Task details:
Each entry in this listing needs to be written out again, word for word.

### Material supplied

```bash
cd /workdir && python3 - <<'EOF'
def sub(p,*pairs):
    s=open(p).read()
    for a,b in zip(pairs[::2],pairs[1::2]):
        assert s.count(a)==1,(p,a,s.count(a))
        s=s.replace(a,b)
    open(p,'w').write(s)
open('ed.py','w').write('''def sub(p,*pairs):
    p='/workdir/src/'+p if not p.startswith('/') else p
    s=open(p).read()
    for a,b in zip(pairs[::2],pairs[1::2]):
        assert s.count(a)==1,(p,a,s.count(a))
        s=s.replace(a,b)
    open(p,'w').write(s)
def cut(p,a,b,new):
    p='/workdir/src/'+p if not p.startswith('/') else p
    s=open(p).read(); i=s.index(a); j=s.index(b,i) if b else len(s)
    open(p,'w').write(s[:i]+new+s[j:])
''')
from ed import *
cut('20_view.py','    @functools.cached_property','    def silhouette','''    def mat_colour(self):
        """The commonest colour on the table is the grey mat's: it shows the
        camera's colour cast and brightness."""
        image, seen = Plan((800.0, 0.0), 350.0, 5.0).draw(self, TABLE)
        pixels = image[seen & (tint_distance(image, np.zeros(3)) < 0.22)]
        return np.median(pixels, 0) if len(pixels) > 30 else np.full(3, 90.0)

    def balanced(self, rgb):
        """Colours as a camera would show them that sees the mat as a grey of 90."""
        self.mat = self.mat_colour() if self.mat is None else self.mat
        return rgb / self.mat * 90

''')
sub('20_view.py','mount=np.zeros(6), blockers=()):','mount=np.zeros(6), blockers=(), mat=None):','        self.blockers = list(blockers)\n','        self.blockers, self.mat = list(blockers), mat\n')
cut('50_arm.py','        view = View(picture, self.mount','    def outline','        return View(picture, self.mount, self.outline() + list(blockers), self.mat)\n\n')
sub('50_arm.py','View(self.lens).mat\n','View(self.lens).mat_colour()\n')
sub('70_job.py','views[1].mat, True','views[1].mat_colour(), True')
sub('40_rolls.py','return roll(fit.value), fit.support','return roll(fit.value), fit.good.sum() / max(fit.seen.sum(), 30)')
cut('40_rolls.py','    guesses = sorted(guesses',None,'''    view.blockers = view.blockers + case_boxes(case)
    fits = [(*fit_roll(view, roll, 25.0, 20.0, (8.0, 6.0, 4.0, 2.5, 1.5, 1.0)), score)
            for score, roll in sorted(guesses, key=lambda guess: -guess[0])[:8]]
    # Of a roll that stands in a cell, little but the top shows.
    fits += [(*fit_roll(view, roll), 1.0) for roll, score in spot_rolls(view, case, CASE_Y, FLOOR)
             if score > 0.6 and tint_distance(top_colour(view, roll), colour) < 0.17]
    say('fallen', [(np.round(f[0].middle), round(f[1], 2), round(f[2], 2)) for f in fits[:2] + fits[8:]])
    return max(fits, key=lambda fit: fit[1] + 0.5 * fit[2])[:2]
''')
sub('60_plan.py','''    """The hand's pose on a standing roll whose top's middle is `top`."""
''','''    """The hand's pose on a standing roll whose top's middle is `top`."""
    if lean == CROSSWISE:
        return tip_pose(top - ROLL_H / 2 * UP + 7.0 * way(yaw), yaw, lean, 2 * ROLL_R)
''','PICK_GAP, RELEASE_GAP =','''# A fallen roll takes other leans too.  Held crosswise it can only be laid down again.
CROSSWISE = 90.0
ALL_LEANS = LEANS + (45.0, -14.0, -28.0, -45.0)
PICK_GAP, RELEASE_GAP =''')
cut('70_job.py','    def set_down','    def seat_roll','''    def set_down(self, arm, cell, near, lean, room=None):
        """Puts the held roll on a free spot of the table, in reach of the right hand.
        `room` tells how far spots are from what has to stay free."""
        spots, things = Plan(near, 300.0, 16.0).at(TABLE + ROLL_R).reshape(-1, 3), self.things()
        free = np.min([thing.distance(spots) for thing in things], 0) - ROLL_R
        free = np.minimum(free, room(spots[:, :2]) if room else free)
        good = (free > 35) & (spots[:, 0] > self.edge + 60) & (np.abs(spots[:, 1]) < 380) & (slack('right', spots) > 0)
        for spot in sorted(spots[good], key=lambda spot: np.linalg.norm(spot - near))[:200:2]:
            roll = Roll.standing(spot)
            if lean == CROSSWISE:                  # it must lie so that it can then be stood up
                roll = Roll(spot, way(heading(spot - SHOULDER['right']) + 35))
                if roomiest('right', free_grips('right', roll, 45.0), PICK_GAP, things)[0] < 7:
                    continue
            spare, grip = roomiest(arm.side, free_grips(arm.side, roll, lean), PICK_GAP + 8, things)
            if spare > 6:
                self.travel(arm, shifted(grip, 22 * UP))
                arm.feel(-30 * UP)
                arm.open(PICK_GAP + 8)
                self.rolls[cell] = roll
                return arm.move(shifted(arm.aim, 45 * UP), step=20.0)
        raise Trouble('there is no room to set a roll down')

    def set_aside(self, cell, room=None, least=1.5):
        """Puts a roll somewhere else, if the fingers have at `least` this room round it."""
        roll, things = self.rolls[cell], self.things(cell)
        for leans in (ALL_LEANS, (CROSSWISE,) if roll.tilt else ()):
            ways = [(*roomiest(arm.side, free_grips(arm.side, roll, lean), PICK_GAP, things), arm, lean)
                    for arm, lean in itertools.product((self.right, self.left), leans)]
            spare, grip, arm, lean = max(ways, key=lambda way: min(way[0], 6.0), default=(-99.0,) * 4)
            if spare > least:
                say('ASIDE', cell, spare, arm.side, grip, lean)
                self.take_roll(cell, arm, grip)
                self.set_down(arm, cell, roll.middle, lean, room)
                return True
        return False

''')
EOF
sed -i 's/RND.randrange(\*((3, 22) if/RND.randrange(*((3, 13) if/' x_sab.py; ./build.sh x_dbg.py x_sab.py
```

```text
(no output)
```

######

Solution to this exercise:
```bash
cd /workdir && python3 - <<'EOF'
def sub(p,*pairs):
    s=open(p).read()
    for a,b in zip(pairs[::2],pairs[1::2]):
        assert s.count(a)==1,(p,a,s.count(a))
        s=s.replace(a,b)
    open(p,'w').write(s)
open('ed.py','w').write('''def sub(p,*pairs):
    p='/workdir/src/'+p if not p.startswith('/') else p
    s=open(p).read()
    for a,b in zip(pairs[::2],pairs[1::2]):
        assert s.count(a)==1,(p,a,s.count(a))
        s=s.replace(a,b)
    open(p,'w').write(s)
def cut(p,a,b,new):
    p='/workdir/src/'+p if not p.startswith('/') else p
    s=open(p).read(); i=s.index(a); j=s.index(b,i) if b else len(s)
    open(p,'w').write(s[:i]+new+s[j:])
''')
from ed import *
cut('20_view.py','    @functools.cached_property','    def silhouette','''    def mat_colour(self):
        """The commonest colour on the table is the grey mat's: it shows the
        camera's colour cast and brightness."""
        image, seen = Plan((800.0, 0.0), 350.0, 5.0).draw(self, TABLE)
        pixels = image[seen & (tint_distance(image, np.zeros(3)) < 0.22)]
        return np.median(pixels, 0) if len(pixels) > 30 else np.full(3, 90.0)

    def balanced(self, rgb):
        """Colours as a camera would show them that sees the mat as a grey of 90."""
        self.mat = self.mat_colour() if self.mat is None else self.mat
        return rgb / self.mat * 90

''')
sub('20_view.py','mount=np.zeros(6), blockers=()):','mount=np.zeros(6), blockers=(), mat=None):','        self.blockers = list(blockers)\n','        self.blockers, self.mat = list(blockers), mat\n')
cut('50_arm.py','        view = View(picture, self.mount','    def outline','        return View(picture, self.mount, self.outline() + list(blockers), self.mat)\n\n')
sub('50_arm.py','View(self.lens).mat\n','View(self.lens).mat_colour()\n')
sub('70_job.py','views[1].mat, True','views[1].mat_colour(), True')
sub('40_rolls.py','return roll(fit.value), fit.support','return roll(fit.value), fit.good.sum() / max(fit.seen.sum(), 30)')
cut('40_rolls.py','    guesses = sorted(guesses',None,'''    view.blockers = view.blockers + case_boxes(case)
    fits = [(*fit_roll(view, roll, 25.0, 20.0, (8.0, 6.0, 4.0, 2.5, 1.5, 1.0)), score)
            for score, roll in sorted(guesses, key=lambda guess: -guess[0])[:8]]
    # Of a roll that stands in a cell, little but the top shows.
    fits += [(*fit_roll(view, roll), 1.0) for roll, score in spot_rolls(view, case, CASE_Y, FLOOR)
             if score > 0.6 and tint_distance(top_colour(view, roll), colour) < 0.17]
    say('fallen', [(np.round(f[0].middle), round(f[1], 2), round(f[2], 2)) for f in fits[:2] + fits[8:]])
    return max(fits, key=lambda fit: fit[1] + 0.5 * fit[2])[:2]
''')
sub('60_plan.py','''    """The hand's pose on a standing roll whose top's middle is `top`."""
''','''    """The hand's pose on a standing roll whose top's middle is `top`."""
    if lean == CROSSWISE:
        return tip_pose(top - ROLL_H / 2 * UP + 7.0 * way(yaw), yaw, lean, 2 * ROLL_R)
''','PICK_GAP, RELEASE_GAP =','''# A fallen roll takes other leans too.  Held crosswise it can only be laid down again.
CROSSWISE = 90.0
ALL_LEANS = LEANS + (45.0, -14.0, -28.0, -45.0)
PICK_GAP, RELEASE_GAP =''')
cut('70_job.py','    def set_down','    def seat_roll','''    def set_down(self, arm, cell, near, lean, room=None):
        """Puts the held roll on a free spot of the table, in reach of the right hand.
        `room` tells how far spots are from what has to stay free."""
        spots, things = Plan(near, 300.0, 16.0).at(TABLE + ROLL_R).reshape(-1, 3), self.things()
        free = np.min([thing.distance(spots) for thing in things], 0) - ROLL_R
        free = np.minimum(free, room(spots[:, :2]) if room else free)
        good = (free > 35) & (spots[:, 0] > self.edge + 60) & (np.abs(spots[:, 1]) < 380) & (slack('right', spots) > 0)
        for spot in sorted(spots[good], key=lambda spot: np.linalg.norm(spot - near))[:200:2]:
            roll = Roll.standing(spot)
            if lean == CROSSWISE:                  # it must lie so that it can then be stood up
                roll = Roll(spot, way(heading(spot - SHOULDER['right']) + 35))
                if roomiest('right', free_grips('right', roll, 45.0), PICK_GAP, things)[0] < 7:
                    continue
            spare, grip = roomiest(arm.side, free_grips(arm.side, roll, lean), PICK_GAP + 8, things)
            if spare > 6:
                self.travel(arm, shifted(grip, 22 * UP))
                arm.feel(-30 * UP)
                arm.open(PICK_GAP + 8)
                self.rolls[cell] = roll
                return arm.move(shifted(arm.aim, 45 * UP), step=20.0)
        raise Trouble('there is no room to set a roll down')

    def set_aside(self, cell, room=None, least=1.5):
        """Puts a roll somewhere else, if the fingers have at `least` this room round it."""
        roll, things = self.rolls[cell], self.things(cell)
        for leans in (ALL_LEANS, (CROSSWISE,) if roll.tilt else ()):
            ways = [(*roomiest(arm.side, free_grips(arm.side, roll, lean), PICK_GAP, things), arm, lean)
                    for arm, lean in itertools.product((self.right, self.left), leans)]
            spare, grip, arm, lean = max(ways, key=lambda way: min(way[0], 6.0), default=(-99.0,) * 4)
            if spare > least:
                say('ASIDE', cell, spare, arm.side, grip, lean)
                self.take_roll(cell, arm, grip)
                self.set_down(arm, cell, roll.middle, lean, room)
                return True
        return False

''')
EOF
sed -i 's/RND.randrange(\*((3, 22) if/RND.randrange(*((3, 13) if/' x_sab.py; ./build.sh x_dbg.py x_sab.py
```

```text
(no output)
```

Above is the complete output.